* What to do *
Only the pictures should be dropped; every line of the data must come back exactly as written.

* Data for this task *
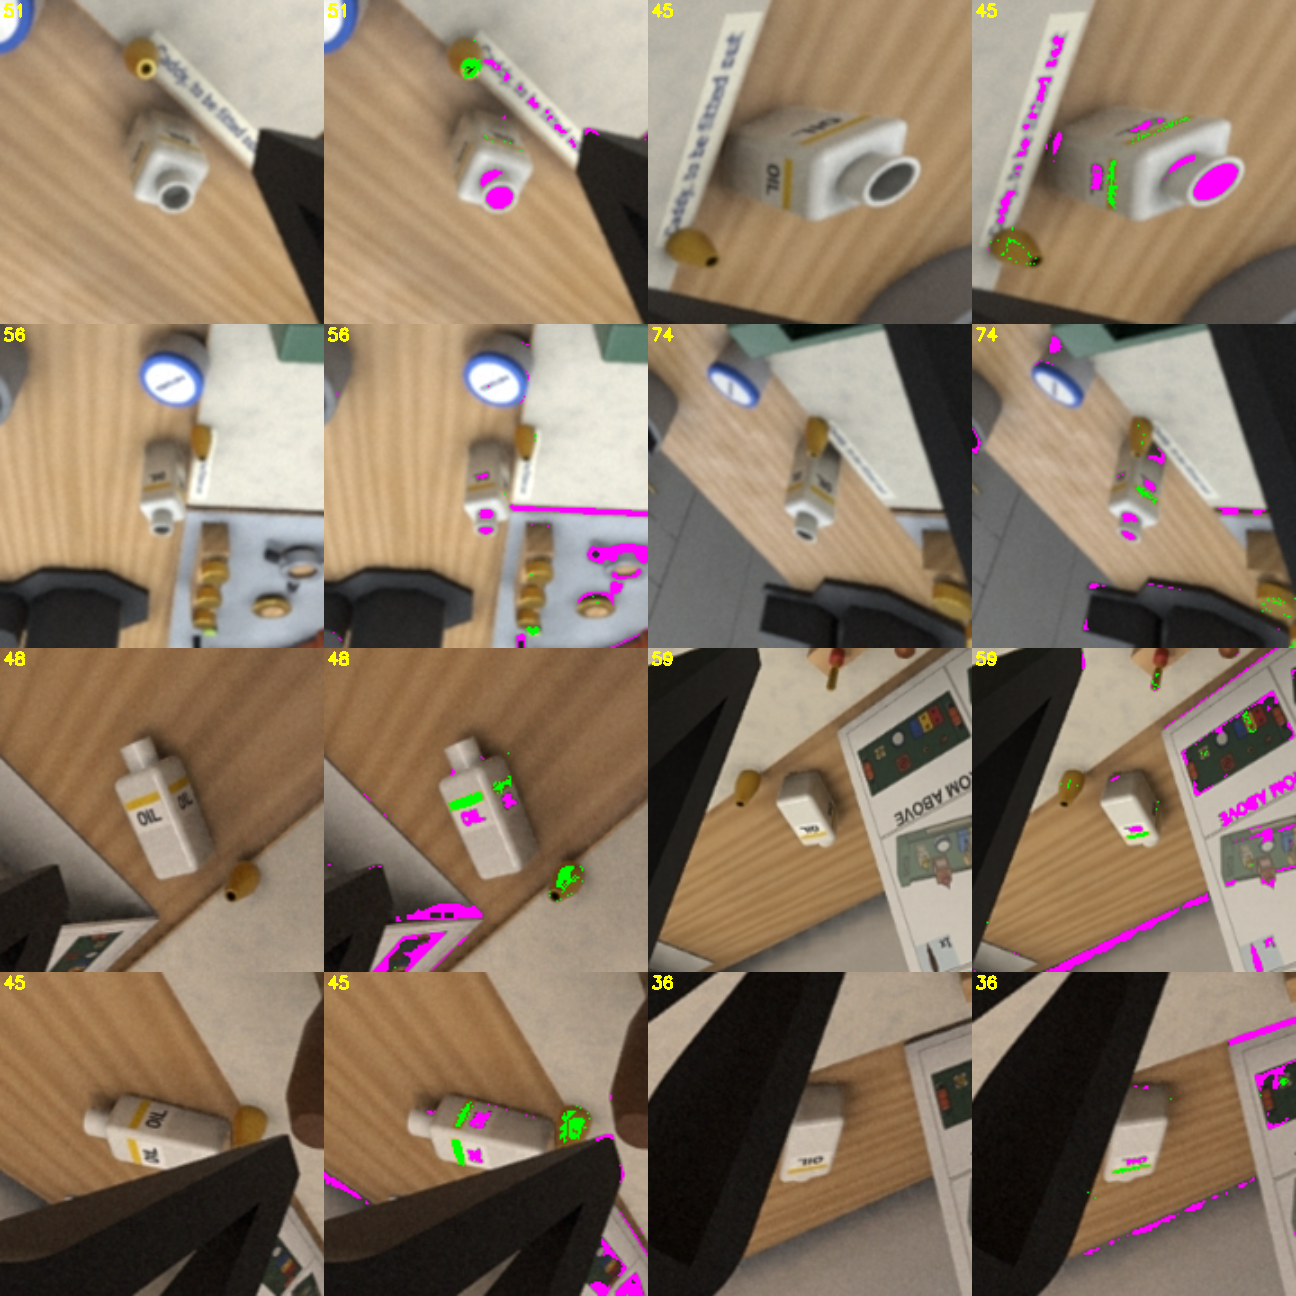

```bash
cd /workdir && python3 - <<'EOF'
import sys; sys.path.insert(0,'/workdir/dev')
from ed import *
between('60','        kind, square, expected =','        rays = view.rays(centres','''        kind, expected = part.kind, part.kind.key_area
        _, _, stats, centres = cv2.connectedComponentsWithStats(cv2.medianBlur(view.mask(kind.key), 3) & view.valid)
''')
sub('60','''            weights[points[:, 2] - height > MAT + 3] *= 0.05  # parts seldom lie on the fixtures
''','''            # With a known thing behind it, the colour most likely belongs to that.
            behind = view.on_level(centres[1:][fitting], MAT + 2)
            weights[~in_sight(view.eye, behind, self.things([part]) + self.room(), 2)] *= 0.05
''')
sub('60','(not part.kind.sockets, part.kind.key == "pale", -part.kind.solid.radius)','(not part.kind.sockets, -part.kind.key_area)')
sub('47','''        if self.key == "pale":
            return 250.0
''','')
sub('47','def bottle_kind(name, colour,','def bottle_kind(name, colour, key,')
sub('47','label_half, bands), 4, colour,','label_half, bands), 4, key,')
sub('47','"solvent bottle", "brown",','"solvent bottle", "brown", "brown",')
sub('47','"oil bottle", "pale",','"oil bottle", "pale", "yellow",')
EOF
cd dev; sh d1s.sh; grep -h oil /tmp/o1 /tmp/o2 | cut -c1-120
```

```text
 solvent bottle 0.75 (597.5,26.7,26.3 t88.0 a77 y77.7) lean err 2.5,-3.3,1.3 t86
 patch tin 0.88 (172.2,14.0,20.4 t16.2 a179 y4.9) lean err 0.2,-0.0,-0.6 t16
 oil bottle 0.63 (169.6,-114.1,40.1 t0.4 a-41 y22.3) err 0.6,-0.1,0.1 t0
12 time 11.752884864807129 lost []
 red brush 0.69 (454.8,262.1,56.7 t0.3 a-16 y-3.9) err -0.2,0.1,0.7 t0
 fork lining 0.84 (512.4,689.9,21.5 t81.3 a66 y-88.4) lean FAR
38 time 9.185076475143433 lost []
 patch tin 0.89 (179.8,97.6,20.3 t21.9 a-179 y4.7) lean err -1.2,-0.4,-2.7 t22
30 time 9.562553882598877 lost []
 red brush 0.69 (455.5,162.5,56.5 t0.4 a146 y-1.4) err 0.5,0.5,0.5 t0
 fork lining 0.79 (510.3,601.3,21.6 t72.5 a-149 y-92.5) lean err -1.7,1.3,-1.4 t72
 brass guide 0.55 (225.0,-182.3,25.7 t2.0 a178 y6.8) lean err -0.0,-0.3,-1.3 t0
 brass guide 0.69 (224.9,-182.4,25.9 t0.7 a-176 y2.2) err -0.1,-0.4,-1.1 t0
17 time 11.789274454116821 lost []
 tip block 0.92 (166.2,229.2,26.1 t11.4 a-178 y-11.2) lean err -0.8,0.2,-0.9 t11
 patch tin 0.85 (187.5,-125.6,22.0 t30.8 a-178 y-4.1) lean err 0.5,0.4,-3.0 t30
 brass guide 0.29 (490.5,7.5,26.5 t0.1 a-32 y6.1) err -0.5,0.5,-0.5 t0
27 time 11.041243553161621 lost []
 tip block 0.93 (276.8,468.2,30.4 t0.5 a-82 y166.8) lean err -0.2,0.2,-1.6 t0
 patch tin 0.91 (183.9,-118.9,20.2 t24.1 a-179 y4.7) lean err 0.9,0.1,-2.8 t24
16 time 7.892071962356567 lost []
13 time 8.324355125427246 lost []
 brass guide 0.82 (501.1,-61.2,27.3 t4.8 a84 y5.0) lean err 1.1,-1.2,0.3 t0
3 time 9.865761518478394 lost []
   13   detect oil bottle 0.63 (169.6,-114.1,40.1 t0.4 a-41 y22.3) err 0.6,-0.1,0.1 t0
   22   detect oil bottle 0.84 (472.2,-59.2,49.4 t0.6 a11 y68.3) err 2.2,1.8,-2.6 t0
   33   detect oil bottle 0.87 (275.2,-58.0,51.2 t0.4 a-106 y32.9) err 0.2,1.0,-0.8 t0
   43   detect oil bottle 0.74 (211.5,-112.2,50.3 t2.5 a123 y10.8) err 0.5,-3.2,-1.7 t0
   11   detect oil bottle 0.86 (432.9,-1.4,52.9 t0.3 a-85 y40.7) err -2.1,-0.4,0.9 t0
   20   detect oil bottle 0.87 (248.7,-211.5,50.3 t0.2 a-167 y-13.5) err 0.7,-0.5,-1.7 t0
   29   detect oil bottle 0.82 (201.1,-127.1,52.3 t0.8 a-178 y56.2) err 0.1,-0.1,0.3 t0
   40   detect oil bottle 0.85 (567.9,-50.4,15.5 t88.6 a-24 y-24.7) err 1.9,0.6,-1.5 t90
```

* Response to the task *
```bash
cd /workdir && python3 - <<'EOF'
import sys; sys.path.insert(0,'/workdir/dev')
from ed import *
between('60','        kind, square, expected =','        rays = view.rays(centres','''        kind, expected = part.kind, part.kind.key_area
        _, _, stats, centres = cv2.connectedComponentsWithStats(cv2.medianBlur(view.mask(kind.key), 3) & view.valid)
''')
sub('60','''            weights[points[:, 2] - height > MAT + 3] *= 0.05  # parts seldom lie on the fixtures
''','''            # With a known thing behind it, the colour most likely belongs to that.
            behind = view.on_level(centres[1:][fitting], MAT + 2)
            weights[~in_sight(view.eye, behind, self.things([part]) + self.room(), 2)] *= 0.05
''')
sub('60','(not part.kind.sockets, part.kind.key == "pale", -part.kind.solid.radius)','(not part.kind.sockets, -part.kind.key_area)')
sub('47','''        if self.key == "pale":
            return 250.0
''','')
sub('47','def bottle_kind(name, colour,','def bottle_kind(name, colour, key,')
sub('47','label_half, bands), 4, colour,','label_half, bands), 4, key,')
sub('47','"solvent bottle", "brown",','"solvent bottle", "brown", "brown",')
sub('47','"oil bottle", "pale",','"oil bottle", "pale", "yellow",')
EOF
cd dev; sh d1s.sh; grep -h oil /tmp/o1 /tmp/o2 | cut -c1-120
```

```text
 solvent bottle 0.75 (597.5,26.7,26.3 t88.0 a77 y77.7) lean err 2.5,-3.3,1.3 t86
 patch tin 0.88 (172.2,14.0,20.4 t16.2 a179 y4.9) lean err 0.2,-0.0,-0.6 t16
 oil bottle 0.63 (169.6,-114.1,40.1 t0.4 a-41 y22.3) err 0.6,-0.1,0.1 t0
12 time 11.752884864807129 lost []
 red brush 0.69 (454.8,262.1,56.7 t0.3 a-16 y-3.9) err -0.2,0.1,0.7 t0
 fork lining 0.84 (512.4,689.9,21.5 t81.3 a66 y-88.4) lean FAR
38 time 9.185076475143433 lost []
 patch tin 0.89 (179.8,97.6,20.3 t21.9 a-179 y4.7) lean err -1.2,-0.4,-2.7 t22
30 time 9.562553882598877 lost []
 red brush 0.69 (455.5,162.5,56.5 t0.4 a146 y-1.4) err 0.5,0.5,0.5 t0
 fork lining 0.79 (510.3,601.3,21.6 t72.5 a-149 y-92.5) lean err -1.7,1.3,-1.4 t72
 brass guide 0.55 (225.0,-182.3,25.7 t2.0 a178 y6.8) lean err -0.0,-0.3,-1.3 t0
 brass guide 0.69 (224.9,-182.4,25.9 t0.7 a-176 y2.2) err -0.1,-0.4,-1.1 t0
17 time 11.789274454116821 lost []
 tip block 0.92 (166.2,229.2,26.1 t11.4 a-178 y-11.2) lean err -0.8,0.2,-0.9 t11
 patch tin 0.85 (187.5,-125.6,22.0 t30.8 a-178 y-4.1) lean err 0.5,0.4,-3.0 t30
 brass guide 0.29 (490.5,7.5,26.5 t0.1 a-32 y6.1) err -0.5,0.5,-0.5 t0
27 time 11.041243553161621 lost []
 tip block 0.93 (276.8,468.2,30.4 t0.5 a-82 y166.8) lean err -0.2,0.2,-1.6 t0
 patch tin 0.91 (183.9,-118.9,20.2 t24.1 a-179 y4.7) lean err 0.9,0.1,-2.8 t24
16 time 7.892071962356567 lost []
13 time 8.324355125427246 lost []
 brass guide 0.82 (501.1,-61.2,27.3 t4.8 a84 y5.0) lean err 1.1,-1.2,0.3 t0
3 time 9.865761518478394 lost []
   13   detect oil bottle 0.63 (169.6,-114.1,40.1 t0.4 a-41 y22.3) err 0.6,-0.1,0.1 t0
   22   detect oil bottle 0.84 (472.2,-59.2,49.4 t0.6 a11 y68.3) err 2.2,1.8,-2.6 t0
   33   detect oil bottle 0.87 (275.2,-58.0,51.2 t0.4 a-106 y32.9) err 0.2,1.0,-0.8 t0
   43   detect oil bottle 0.74 (211.5,-112.2,50.3 t2.5 a123 y10.8) err 0.5,-3.2,-1.7 t0
   11   detect oil bottle 0.86 (432.9,-1.4,52.9 t0.3 a-85 y40.7) err -2.1,-0.4,0.9 t0
   20   detect oil bottle 0.87 (248.7,-211.5,50.3 t0.2 a-167 y-13.5) err 0.7,-0.5,-1.7 t0
   29   detect oil bottle 0.82 (201.1,-127.1,52.3 t0.8 a-178 y56.2) err 0.1,-0.1,0.3 t0
   40   detect oil bottle 0.85 (567.9,-50.4,15.5 t88.6 a-24 y-24.7) err 1.9,0.6,-1.5 t90
```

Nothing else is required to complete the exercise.